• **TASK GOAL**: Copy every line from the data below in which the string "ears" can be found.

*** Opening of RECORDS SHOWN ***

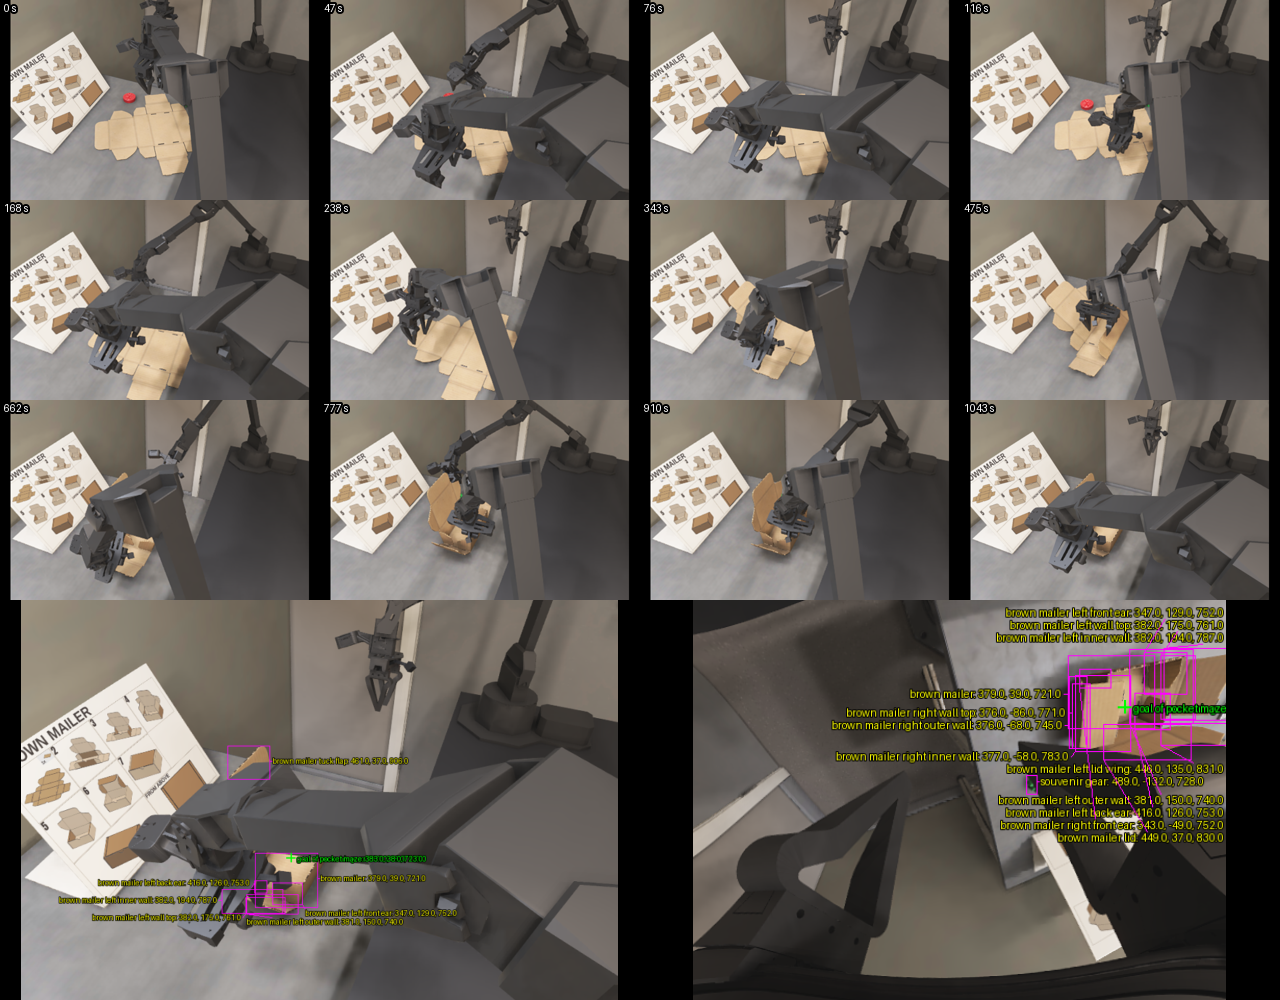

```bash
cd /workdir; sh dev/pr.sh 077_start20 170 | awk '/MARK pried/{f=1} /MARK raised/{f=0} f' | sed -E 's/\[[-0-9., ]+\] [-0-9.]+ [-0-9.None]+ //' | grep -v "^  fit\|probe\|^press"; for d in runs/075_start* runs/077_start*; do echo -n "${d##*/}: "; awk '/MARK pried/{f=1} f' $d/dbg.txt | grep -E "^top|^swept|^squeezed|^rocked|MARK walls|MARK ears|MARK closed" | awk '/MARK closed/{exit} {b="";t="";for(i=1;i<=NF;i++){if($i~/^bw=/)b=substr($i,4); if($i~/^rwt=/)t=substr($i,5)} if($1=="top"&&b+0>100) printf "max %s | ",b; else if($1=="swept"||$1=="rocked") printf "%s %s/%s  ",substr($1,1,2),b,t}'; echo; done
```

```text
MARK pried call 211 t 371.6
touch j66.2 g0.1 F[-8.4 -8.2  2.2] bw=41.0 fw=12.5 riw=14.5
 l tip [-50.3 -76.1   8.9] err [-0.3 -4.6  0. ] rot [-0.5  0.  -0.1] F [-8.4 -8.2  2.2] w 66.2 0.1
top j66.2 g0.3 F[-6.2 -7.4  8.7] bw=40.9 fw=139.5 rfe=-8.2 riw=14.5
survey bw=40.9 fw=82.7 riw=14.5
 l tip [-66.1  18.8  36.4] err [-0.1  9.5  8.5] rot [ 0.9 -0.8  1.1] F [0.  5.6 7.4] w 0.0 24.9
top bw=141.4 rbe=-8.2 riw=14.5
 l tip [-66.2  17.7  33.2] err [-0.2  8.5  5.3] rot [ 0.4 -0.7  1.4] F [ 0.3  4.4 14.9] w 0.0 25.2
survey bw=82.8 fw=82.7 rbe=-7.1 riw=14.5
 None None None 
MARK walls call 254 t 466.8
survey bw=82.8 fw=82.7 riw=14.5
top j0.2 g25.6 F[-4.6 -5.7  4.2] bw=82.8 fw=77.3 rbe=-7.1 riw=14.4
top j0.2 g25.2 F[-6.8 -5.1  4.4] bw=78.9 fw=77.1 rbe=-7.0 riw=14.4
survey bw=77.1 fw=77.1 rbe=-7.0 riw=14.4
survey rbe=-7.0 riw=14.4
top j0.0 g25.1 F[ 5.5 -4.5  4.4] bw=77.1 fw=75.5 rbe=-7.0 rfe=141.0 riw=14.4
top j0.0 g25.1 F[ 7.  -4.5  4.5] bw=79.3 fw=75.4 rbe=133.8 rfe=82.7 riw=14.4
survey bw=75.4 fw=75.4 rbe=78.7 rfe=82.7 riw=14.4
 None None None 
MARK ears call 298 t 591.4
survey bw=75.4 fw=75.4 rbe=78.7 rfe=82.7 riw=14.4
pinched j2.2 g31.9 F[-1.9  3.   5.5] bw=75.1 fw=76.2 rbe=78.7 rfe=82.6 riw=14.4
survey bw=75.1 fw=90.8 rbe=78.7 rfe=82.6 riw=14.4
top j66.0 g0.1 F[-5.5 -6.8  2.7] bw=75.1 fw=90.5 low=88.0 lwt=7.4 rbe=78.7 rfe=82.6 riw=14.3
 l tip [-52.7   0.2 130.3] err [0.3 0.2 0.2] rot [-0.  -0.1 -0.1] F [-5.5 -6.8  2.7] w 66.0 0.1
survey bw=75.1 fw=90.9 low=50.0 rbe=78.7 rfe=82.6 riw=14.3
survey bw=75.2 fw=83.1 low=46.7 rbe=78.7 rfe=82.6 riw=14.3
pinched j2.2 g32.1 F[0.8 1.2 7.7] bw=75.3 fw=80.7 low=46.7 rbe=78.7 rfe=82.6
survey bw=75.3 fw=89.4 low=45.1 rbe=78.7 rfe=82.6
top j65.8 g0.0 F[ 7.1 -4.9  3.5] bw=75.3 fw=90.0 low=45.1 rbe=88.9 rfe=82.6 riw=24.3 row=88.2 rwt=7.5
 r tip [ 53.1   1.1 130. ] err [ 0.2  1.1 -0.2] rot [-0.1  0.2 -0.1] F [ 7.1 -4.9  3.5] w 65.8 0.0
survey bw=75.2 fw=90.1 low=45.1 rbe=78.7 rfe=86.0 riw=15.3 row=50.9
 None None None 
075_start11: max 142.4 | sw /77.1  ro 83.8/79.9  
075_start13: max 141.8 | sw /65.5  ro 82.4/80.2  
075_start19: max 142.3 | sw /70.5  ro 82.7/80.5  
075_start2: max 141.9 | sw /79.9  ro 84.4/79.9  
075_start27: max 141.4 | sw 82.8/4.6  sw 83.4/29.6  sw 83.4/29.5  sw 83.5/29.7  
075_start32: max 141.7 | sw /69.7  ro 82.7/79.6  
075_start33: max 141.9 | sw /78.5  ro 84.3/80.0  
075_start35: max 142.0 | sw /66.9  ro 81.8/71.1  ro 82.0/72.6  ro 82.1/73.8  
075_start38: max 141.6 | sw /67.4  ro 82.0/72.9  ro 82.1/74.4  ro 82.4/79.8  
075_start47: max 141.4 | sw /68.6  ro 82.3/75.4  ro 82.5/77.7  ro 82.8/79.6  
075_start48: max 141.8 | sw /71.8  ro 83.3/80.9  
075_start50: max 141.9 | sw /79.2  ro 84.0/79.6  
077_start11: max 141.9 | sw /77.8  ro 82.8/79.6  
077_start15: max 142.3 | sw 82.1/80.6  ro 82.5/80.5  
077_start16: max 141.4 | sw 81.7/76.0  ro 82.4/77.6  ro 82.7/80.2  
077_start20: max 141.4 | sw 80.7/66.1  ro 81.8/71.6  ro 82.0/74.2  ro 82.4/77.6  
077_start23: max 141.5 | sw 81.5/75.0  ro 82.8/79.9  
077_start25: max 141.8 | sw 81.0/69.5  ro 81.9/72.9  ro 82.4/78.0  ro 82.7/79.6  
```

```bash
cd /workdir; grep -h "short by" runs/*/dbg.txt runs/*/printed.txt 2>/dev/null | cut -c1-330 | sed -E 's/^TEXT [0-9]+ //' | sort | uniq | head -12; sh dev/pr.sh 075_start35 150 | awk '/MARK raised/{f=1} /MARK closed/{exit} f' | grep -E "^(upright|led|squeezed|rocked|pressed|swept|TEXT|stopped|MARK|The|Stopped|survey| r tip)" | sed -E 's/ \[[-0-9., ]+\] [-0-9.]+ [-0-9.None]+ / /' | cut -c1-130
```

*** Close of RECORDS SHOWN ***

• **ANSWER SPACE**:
cd /workdir; sh dev/pr.sh 077_start20 170 | awk '/MARK pried/{f=1} /MARK raised/{f=0} f' | sed -E 's/\[[-0-9., ]+\] [-0-9.]+ [-0-9.None]+ //' | grep -v "^  fit\|probe\|^press"; for d in runs/075_start* runs/077_start*; do echo -n "${d##*/}: "; awk '/MARK pried/{f=1} f' $d/dbg.txt | grep -E "^top|^swept|^squeezed|^rocked|MARK walls|MARK ears|MARK closed" | awk '/MARK closed/{exit} {b="";t="";for(i=1;i<=NF;i++){if($i~/^bw=/)b=substr($i,4); if($i~/^rwt=/)t=substr($i,5)} if($1=="top"&&b+0>100) printf "max %s | ",b; else if($1=="swept"||$1=="rocked") printf "%s %s/%s  ",substr($1,1,2),b,t}'; echo; done
MARK ears call 298 t 591.4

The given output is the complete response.